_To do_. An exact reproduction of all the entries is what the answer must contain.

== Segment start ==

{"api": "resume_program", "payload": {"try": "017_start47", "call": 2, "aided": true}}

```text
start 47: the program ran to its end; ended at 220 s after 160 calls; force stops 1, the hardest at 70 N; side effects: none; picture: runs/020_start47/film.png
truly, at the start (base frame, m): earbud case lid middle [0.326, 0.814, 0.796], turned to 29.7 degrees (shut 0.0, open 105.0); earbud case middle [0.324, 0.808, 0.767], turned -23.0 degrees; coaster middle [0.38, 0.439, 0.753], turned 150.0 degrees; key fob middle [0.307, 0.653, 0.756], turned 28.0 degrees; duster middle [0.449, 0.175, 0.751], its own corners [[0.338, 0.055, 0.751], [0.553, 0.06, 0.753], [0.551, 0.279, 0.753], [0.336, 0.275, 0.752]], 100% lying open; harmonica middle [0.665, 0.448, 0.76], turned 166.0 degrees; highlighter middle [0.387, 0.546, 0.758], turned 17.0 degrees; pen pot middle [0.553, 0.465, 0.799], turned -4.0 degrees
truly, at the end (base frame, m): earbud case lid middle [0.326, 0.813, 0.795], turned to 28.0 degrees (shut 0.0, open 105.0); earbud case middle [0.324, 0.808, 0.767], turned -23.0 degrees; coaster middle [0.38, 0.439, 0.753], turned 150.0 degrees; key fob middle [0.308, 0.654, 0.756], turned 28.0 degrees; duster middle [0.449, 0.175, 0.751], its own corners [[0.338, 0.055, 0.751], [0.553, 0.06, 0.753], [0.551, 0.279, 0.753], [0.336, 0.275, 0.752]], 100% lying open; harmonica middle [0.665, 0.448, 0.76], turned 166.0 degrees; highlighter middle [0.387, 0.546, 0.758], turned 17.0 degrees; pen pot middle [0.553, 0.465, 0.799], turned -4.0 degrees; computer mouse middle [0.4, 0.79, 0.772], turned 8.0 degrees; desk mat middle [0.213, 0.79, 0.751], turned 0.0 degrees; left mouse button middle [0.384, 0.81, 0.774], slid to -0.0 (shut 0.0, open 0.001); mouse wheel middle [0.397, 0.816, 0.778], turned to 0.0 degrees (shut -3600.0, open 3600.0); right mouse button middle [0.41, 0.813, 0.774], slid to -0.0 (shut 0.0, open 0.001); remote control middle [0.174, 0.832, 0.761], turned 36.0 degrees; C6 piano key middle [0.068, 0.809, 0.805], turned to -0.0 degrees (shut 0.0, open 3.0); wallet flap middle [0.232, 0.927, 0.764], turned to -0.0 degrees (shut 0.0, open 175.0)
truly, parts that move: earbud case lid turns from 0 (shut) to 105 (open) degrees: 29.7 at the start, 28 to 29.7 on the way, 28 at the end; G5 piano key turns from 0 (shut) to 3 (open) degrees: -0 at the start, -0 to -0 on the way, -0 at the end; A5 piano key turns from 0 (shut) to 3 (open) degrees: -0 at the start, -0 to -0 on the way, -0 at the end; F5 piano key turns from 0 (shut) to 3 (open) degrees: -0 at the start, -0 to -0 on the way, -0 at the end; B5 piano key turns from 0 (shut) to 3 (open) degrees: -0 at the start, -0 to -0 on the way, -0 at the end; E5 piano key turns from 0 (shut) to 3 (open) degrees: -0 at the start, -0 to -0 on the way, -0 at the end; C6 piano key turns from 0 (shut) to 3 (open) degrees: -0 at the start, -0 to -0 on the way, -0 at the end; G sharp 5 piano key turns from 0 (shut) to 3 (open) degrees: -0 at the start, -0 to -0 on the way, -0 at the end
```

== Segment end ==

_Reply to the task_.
{"api": "resume_program", "payload": {"try": "017_start47", "call": 2, "aided": true}}

```text
start 47: the program ran to its end; ended at 220 s after 160 calls; force stops 1, the hardest at 70 N; side effects: none; picture: runs/020_start47/film.png
truly, at the start (base frame, m): earbud case lid middle [0.326, 0.814, 0.796], turned to 29.7 degrees (shut 0.0, open 105.0); earbud case middle [0.324, 0.808, 0.767], turned -23.0 degrees; coaster middle [0.38, 0.439, 0.753], turned 150.0 degrees; key fob middle [0.307, 0.653, 0.756], turned 28.0 degrees; duster middle [0.449, 0.175, 0.751], its own corners [[0.338, 0.055, 0.751], [0.553, 0.06, 0.753], [0.551, 0.279, 0.753], [0.336, 0.275, 0.752]], 100% lying open; harmonica middle [0.665, 0.448, 0.76], turned 166.0 degrees; highlighter middle [0.387, 0.546, 0.758], turned 17.0 degrees; pen pot middle [0.553, 0.465, 0.799], turned -4.0 degrees
truly, at the end (base frame, m): earbud case lid middle [0.326, 0.813, 0.795], turned to 28.0 degrees (shut 0.0, open 105.0); earbud case middle [0.324, 0.808, 0.767], turned -23.0 degrees; coaster middle [0.38, 0.439, 0.753], turned 150.0 degrees; key fob middle [0.308, 0.654, 0.756], turned 28.0 degrees; duster middle [0.449, 0.175, 0.751], its own corners [[0.338, 0.055, 0.751], [0.553, 0.06, 0.753], [0.551, 0.279, 0.753], [0.336, 0.275, 0.752]], 100% lying open; harmonica middle [0.665, 0.448, 0.76], turned 166.0 degrees; highlighter middle [0.387, 0.546, 0.758], turned 17.0 degrees; pen pot middle [0.553, 0.465, 0.799], turned -4.0 degrees; computer mouse middle [0.4, 0.79, 0.772], turned 8.0 degrees; desk mat middle [0.213, 0.79, 0.751], turned 0.0 degrees; left mouse button middle [0.384, 0.81, 0.774], slid to -0.0 (shut 0.0, open 0.001); mouse wheel middle [0.397, 0.816, 0.778], turned to 0.0 degrees (shut -3600.0, open 3600.0); right mouse button middle [0.41, 0.813, 0.774], slid to -0.0 (shut 0.0, open 0.001); remote control middle [0.174, 0.832, 0.761], turned 36.0 degrees; C6 piano key middle [0.068, 0.809, 0.805], turned to -0.0 degrees (shut 0.0, open 3.0); wallet flap middle [0.232, 0.927, 0.764], turned to -0.0 degrees (shut 0.0, open 175.0)
truly, parts that move: earbud case lid turns from 0 (shut) to 105 (open) degrees: 29.7 at the start, 28 to 29.7 on the way, 28 at the end; G5 piano key turns from 0 (shut) to 3 (open) degrees: -0 at the start, -0 to -0 on the way, -0 at the end; A5 piano key turns from 0 (shut) to 3 (open) degrees: -0 at the start, -0 to -0 on the way, -0 at the end; F5 piano key turns from 0 (shut) to 3 (open) degrees: -0 at the start, -0 to -0 on the way, -0 at the end; B5 piano key turns from 0 (shut) to 3 (open) degrees: -0 at the start, -0 to -0 on the way, -0 at the end; E5 piano key turns from 0 (shut) to 3 (open) degrees: -0 at the start, -0 to -0 on the way, -0 at the end; C6 piano key turns from 0 (shut) to 3 (open) degrees: -0 at the start, -0 to -0 on the way, -0 at the end; G sharp 5 piano key turns from 0 (shut) to 3 (open) degrees: -0 at the start, -0 to -0 on the way, -0 at the end
```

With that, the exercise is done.